Yo-ho Yo-ho a Psychic's Life for Me!

Now that I have all the pirate lovers attention lol I wanted to blog about what it’s really like to be A PSYCHIC (echoing).
Being a psychic comes with a lot of responsibility.
Working as one is even more challenging.
It is one thing to carry around with you that sense of “knowing” and another to put it into daily practice!
When you chose to do psychic work as a career you come across several obstacles.
First you have to accept many people will not see your gift as something you should “charge” for.
In reality I have had many people demonish me for taking payment for my services.
I have to explain to them that I could not help as many people as I do for free. It would be impossible to have a full time job, be a full time mother and all that comes with that and still do readings for people all day long. Once you go public with the fact that you are a seer of any kind people either love you or hate you. Those who love you, including friends, expect you to always be “in tune” and give them unlimited advice and guidance not realizing that this takes time and much energy. Truth is there are simply times I can not get in focus with my guides. Be that due to stress in my own life, illness, other people in my life needing me for personal reasons, my children and family deserving to come first etc and so on. I am not a walking encyclopedia of unlimited spiritual resources. Fact is if I am not in balance and in a good place to give psychic advice my guides shut that part of me down and tell me to work on myself.
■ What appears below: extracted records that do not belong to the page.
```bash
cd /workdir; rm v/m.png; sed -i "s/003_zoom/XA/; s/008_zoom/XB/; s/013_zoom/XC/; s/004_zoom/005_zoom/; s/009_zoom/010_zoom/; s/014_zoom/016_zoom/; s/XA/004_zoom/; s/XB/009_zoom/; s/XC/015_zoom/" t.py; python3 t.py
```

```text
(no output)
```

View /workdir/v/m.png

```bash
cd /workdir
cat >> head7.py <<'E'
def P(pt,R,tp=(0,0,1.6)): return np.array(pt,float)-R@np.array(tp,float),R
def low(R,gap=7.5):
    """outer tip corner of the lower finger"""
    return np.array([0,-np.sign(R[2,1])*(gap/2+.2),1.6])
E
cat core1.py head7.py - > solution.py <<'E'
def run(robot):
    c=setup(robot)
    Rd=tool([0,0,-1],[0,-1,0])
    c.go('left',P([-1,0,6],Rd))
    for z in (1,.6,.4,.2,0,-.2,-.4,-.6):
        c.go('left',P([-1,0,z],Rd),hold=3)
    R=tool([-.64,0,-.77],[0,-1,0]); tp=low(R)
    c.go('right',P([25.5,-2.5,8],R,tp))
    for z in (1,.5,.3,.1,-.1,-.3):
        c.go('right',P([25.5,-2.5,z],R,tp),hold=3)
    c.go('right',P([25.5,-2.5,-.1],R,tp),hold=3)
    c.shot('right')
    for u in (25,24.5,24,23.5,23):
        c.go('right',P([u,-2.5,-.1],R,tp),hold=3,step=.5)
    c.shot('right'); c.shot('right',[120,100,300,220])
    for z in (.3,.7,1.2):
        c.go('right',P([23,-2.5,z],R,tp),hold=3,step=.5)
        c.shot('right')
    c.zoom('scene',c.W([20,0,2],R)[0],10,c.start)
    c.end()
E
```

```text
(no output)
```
I am thankful for that because as a person who does care deeply for other people’s needs I know I would run myself ragged trying to help everyone with little regard for my own needs and health.

Once I chose to do this as my career I was able to help so many people who truly need it and at the same time afford my family a somewhat comfortable life. I am by no means rich and I live pay check to pay check like many people do. I am not living in a mansion lol far from it. However I do take payment for my services because I feel it is right and just.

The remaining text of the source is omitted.